Two tiny spheres have the same mass and carry charges of the same magnitude. The mass of each sphere is 3.30 10-6 kg. The gravitational force that each sphere exerts on the other is balanced by the electric force.
(a) What algebraic signs can the charges have?
1the same algebraic sign, both positive or both negative
opposite algebraic sign, one positive and one negative
the same algebraic sign, both negative
the same algebraic sign, both positive
(b) Determine the charge magnitude.
(a) The two forces are balanced, so the algebraic signs of the charges must be opposite. Therefore, one sphere must have a positive charge and the other must have a negative charge.
(b) To determine the charge magnitude, we can equate the gravitational force and the electric force:
Gravitational force (Fg) = Electric force (Fe)

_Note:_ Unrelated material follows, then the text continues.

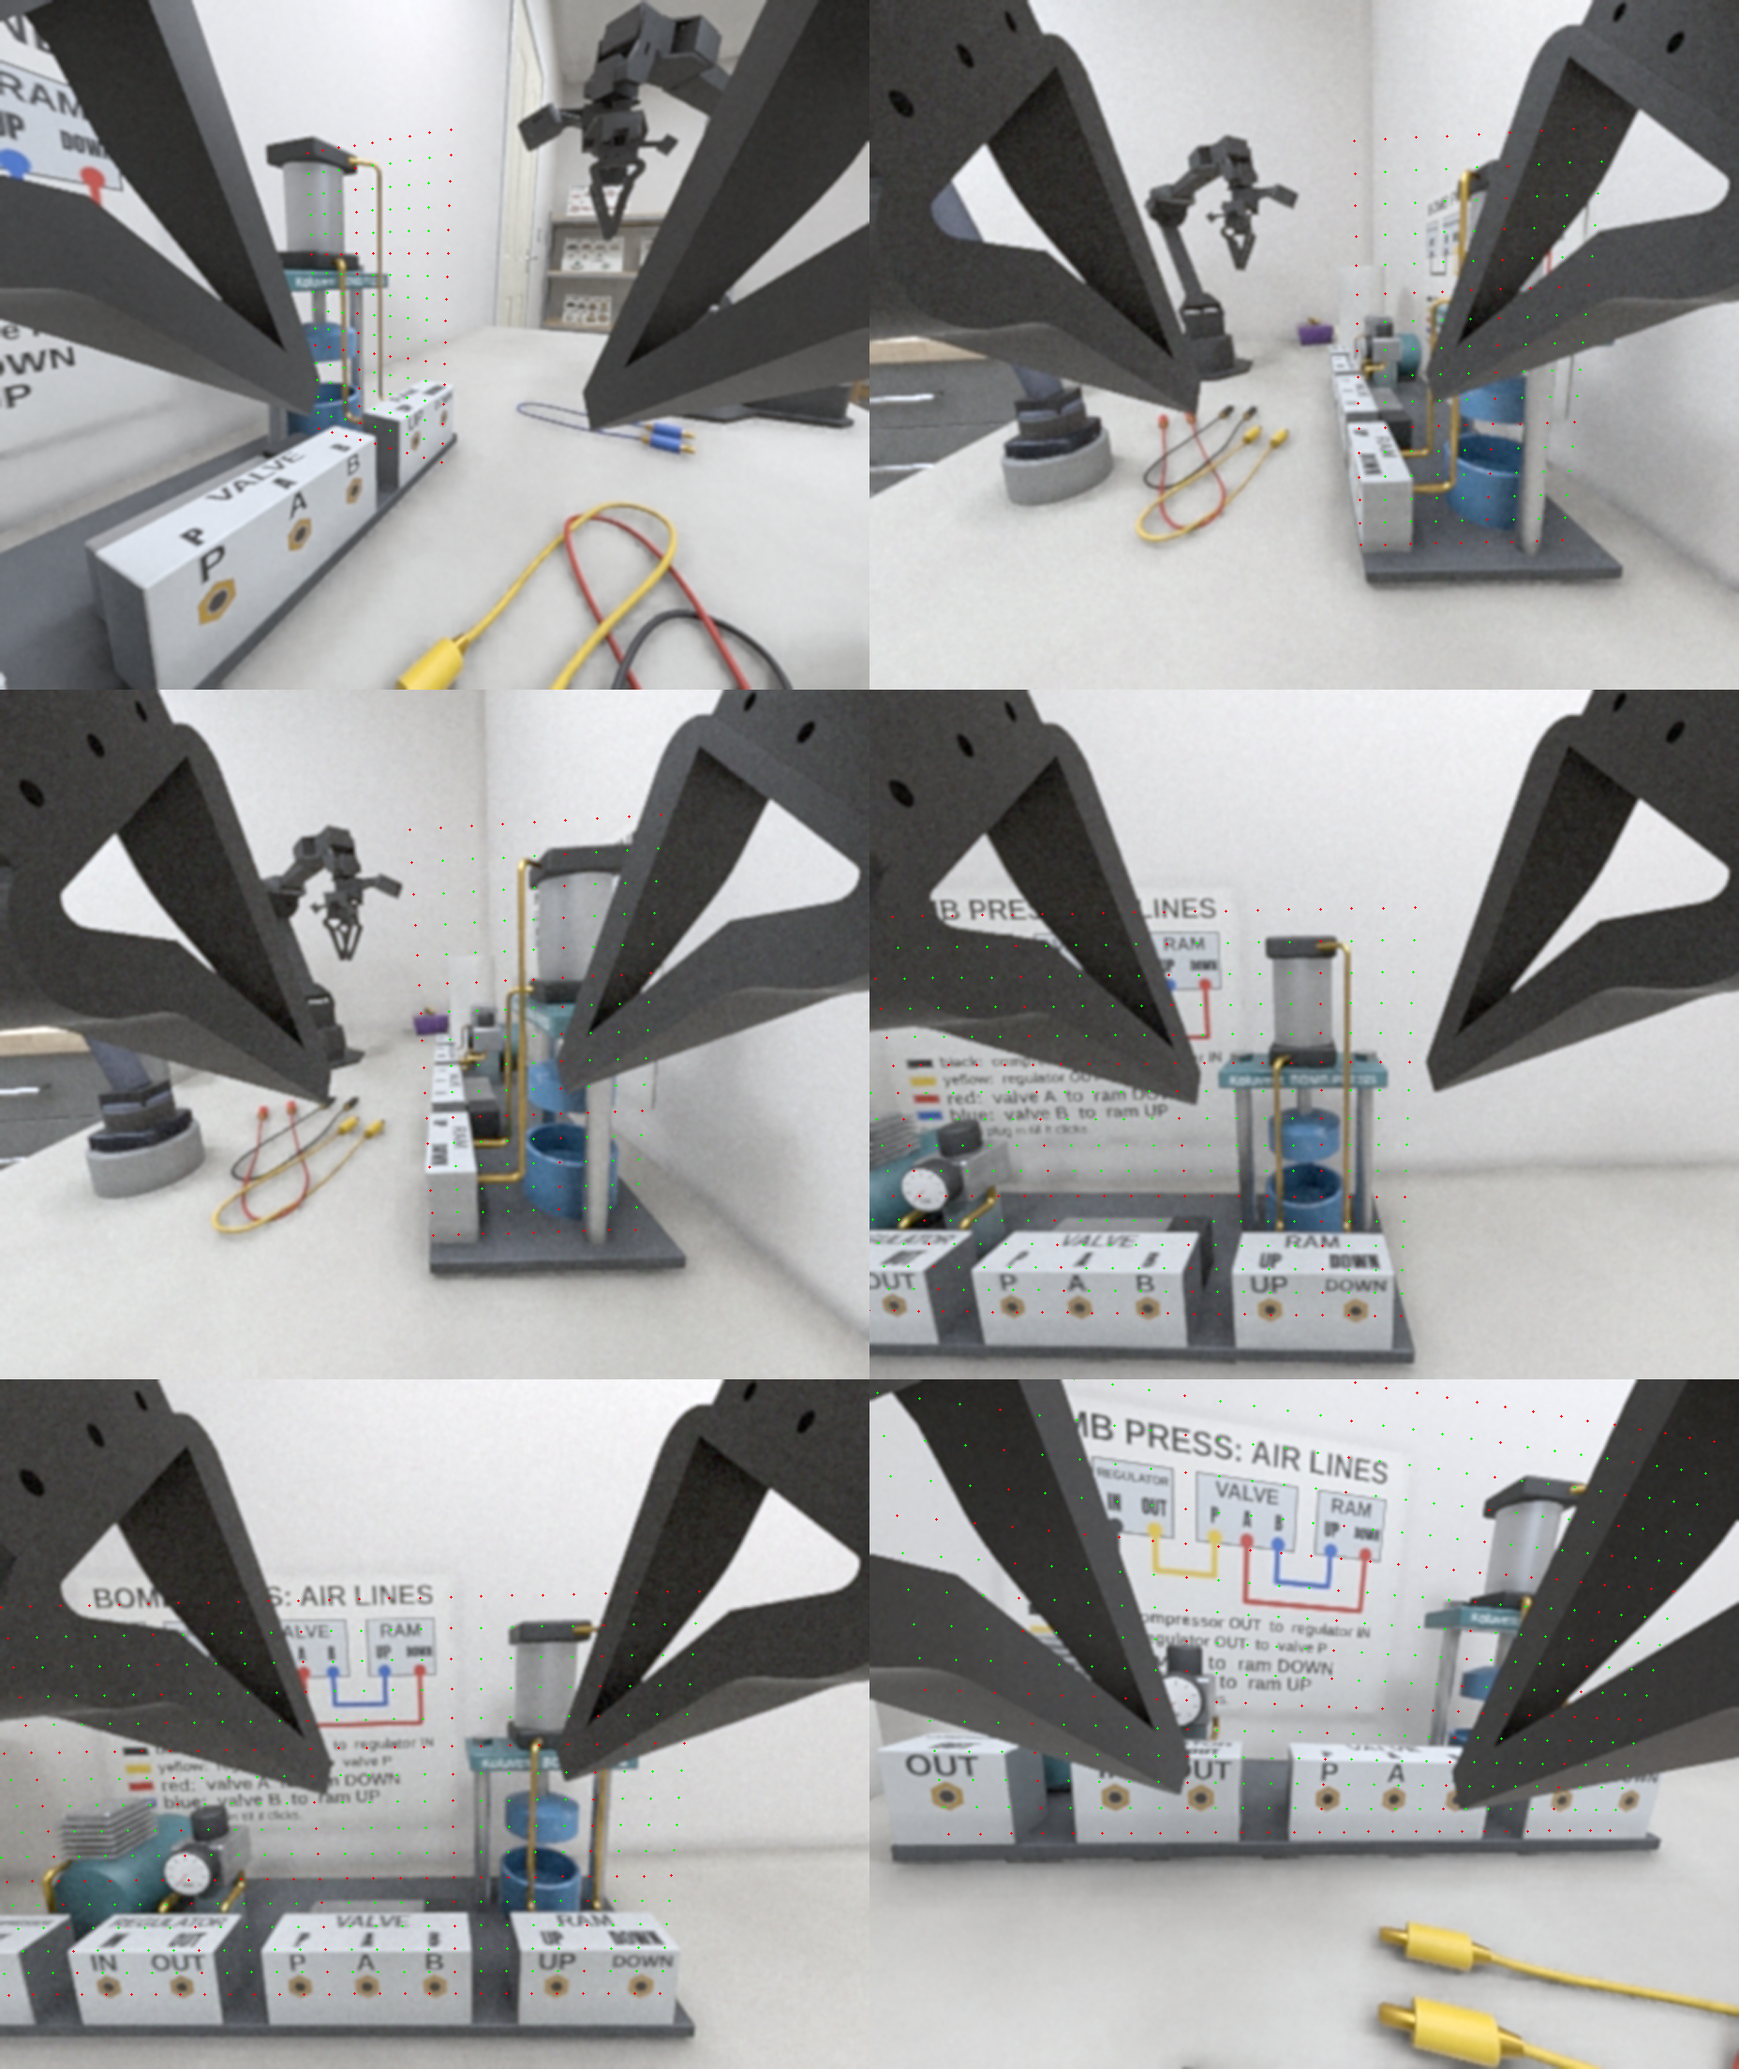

Using Newton's law of universal gravitation, the gravitational force between the two spheres can be expressed as:
Fg = G * (m1 * m2) / r^2
Where G is the gravitational constant, m1 and m2 are the masses of the spheres, and r is the distance between their centers.
The electric force between the two spheres can be expressed as:
Fe = k * (q1 * q2) / r^2
Where k is the Coulomb constant, q1 and q2 are the charges on the spheres, and r is the distance between their centers.
Since the masses and distances are the same for both spheres, we can set Fg = Fe and solve for the charge magnitude:
G * (m1 * m2) / r^2 = k * (q1 * q2) / r^2
Simplifying, we get:
G * m1 * m2 = k * q1 * q2
Plugging in the given values:
(6.67 * 10^-11 N*m^2/kg^2) * (3.30 * 10^-6 kg) * (3.30 * 10^-6 kg) = (9 * 10^9 N*m^2/C^2) * (q1 * q2)
Solving for q1 * q2, we find:
q1 * q2 = [(6.67 * 10^-11 N*m^2/kg^2) * (3.30 * 10^-6 kg) * (3.30 * 10^-6 kg)] / (9 * 10^9 N*m^2/C^2)
Calculating this expression gives us the magnitude of the charges.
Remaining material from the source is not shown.